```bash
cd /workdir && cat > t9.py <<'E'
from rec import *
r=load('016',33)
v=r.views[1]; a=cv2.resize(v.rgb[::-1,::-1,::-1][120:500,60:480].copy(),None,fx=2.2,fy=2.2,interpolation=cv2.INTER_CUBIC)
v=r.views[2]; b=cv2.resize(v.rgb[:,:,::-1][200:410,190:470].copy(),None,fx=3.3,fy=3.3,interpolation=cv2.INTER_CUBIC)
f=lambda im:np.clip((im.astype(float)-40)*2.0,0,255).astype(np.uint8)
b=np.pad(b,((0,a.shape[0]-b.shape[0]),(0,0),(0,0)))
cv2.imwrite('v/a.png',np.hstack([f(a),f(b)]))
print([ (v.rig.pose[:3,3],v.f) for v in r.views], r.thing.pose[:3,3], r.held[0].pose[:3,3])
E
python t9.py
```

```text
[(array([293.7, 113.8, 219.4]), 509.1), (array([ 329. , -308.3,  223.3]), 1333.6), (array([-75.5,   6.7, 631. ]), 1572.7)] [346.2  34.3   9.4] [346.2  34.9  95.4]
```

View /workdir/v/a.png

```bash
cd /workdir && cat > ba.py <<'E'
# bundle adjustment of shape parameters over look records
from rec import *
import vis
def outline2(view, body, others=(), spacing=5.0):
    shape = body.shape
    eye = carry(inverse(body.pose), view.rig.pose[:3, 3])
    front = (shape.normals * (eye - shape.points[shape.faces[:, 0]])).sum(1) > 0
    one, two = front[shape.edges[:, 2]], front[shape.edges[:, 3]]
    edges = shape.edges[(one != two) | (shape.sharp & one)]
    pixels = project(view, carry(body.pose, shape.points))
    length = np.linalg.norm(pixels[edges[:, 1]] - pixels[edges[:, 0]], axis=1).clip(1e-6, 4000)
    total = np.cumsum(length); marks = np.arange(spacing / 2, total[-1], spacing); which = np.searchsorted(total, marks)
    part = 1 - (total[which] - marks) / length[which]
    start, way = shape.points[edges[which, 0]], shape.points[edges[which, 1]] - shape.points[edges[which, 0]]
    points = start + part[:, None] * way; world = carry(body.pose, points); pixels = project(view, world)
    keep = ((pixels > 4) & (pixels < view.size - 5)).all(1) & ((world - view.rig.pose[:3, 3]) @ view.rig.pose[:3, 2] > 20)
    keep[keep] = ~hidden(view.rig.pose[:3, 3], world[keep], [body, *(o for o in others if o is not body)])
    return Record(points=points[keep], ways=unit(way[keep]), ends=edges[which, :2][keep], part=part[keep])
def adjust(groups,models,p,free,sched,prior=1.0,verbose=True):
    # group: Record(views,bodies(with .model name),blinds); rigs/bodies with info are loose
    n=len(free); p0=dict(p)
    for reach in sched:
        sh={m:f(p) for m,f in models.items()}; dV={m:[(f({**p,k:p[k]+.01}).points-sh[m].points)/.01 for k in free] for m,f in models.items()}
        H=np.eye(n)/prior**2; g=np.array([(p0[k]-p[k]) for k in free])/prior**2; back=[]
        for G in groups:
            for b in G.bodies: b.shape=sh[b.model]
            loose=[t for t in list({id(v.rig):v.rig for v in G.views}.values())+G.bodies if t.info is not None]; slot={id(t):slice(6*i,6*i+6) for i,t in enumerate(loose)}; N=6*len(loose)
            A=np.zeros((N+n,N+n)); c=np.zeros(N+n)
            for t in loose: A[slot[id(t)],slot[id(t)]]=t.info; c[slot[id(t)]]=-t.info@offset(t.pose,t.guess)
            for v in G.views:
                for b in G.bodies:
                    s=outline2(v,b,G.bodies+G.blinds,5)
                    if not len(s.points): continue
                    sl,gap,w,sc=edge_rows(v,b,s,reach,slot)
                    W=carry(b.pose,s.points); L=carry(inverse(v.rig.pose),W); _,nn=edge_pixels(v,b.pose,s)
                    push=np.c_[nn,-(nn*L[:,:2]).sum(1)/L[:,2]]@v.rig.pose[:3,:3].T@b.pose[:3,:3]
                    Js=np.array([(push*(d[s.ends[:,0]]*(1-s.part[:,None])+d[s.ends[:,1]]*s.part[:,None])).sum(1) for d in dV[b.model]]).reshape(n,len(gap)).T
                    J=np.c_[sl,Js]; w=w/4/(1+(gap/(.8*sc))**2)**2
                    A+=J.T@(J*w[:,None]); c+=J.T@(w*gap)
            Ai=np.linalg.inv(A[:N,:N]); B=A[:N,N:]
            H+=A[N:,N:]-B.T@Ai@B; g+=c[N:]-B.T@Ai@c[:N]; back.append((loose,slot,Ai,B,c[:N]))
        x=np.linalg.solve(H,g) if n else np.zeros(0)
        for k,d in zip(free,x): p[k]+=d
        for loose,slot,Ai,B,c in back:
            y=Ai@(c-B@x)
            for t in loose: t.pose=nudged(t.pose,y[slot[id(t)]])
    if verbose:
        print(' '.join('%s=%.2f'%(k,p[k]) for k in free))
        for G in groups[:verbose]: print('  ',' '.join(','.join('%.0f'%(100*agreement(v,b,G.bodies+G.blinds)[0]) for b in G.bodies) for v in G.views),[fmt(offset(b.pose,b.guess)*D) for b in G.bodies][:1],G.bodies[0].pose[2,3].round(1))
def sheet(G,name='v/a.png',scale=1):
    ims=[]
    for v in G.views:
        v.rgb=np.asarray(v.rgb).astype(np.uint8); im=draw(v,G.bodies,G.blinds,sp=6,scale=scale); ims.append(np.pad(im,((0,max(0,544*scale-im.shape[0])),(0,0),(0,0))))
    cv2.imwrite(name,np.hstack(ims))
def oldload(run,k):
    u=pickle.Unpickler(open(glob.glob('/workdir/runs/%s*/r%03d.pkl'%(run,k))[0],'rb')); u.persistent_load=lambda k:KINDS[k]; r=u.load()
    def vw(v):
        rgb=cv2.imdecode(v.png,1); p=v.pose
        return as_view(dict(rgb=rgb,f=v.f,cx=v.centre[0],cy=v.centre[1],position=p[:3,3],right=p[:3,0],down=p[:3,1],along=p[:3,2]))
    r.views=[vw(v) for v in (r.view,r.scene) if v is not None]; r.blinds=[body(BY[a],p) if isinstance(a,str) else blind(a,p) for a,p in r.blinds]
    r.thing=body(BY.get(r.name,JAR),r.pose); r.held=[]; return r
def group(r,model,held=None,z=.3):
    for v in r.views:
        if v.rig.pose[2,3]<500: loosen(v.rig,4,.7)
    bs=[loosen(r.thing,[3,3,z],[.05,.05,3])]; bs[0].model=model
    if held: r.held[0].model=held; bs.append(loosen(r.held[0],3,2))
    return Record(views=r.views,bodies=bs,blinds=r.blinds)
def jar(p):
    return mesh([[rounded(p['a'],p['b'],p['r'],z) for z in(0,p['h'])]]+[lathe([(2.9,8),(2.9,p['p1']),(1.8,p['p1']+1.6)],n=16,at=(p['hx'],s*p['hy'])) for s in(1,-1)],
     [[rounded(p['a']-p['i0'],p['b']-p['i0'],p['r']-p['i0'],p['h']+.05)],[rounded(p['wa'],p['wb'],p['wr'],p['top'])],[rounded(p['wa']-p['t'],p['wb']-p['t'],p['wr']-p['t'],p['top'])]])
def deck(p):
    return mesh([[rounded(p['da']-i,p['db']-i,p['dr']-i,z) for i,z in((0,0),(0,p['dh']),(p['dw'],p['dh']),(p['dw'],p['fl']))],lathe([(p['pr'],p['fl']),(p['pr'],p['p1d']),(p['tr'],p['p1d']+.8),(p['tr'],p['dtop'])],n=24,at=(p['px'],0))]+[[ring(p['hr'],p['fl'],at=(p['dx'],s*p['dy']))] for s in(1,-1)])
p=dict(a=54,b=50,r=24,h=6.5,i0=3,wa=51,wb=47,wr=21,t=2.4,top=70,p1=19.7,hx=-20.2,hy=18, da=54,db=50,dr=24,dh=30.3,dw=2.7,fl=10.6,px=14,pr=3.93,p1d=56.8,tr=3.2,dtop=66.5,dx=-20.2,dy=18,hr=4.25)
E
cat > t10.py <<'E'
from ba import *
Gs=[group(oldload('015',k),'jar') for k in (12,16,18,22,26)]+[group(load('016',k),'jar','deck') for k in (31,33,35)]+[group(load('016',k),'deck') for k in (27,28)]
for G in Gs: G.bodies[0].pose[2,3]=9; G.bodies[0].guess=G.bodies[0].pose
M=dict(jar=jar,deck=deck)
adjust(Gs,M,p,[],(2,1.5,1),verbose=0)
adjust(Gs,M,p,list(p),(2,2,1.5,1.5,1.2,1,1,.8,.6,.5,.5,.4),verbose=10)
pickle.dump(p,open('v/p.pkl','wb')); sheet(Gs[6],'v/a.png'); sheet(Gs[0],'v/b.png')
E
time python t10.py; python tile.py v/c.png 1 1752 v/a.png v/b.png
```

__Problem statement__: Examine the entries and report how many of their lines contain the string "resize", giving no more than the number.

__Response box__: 2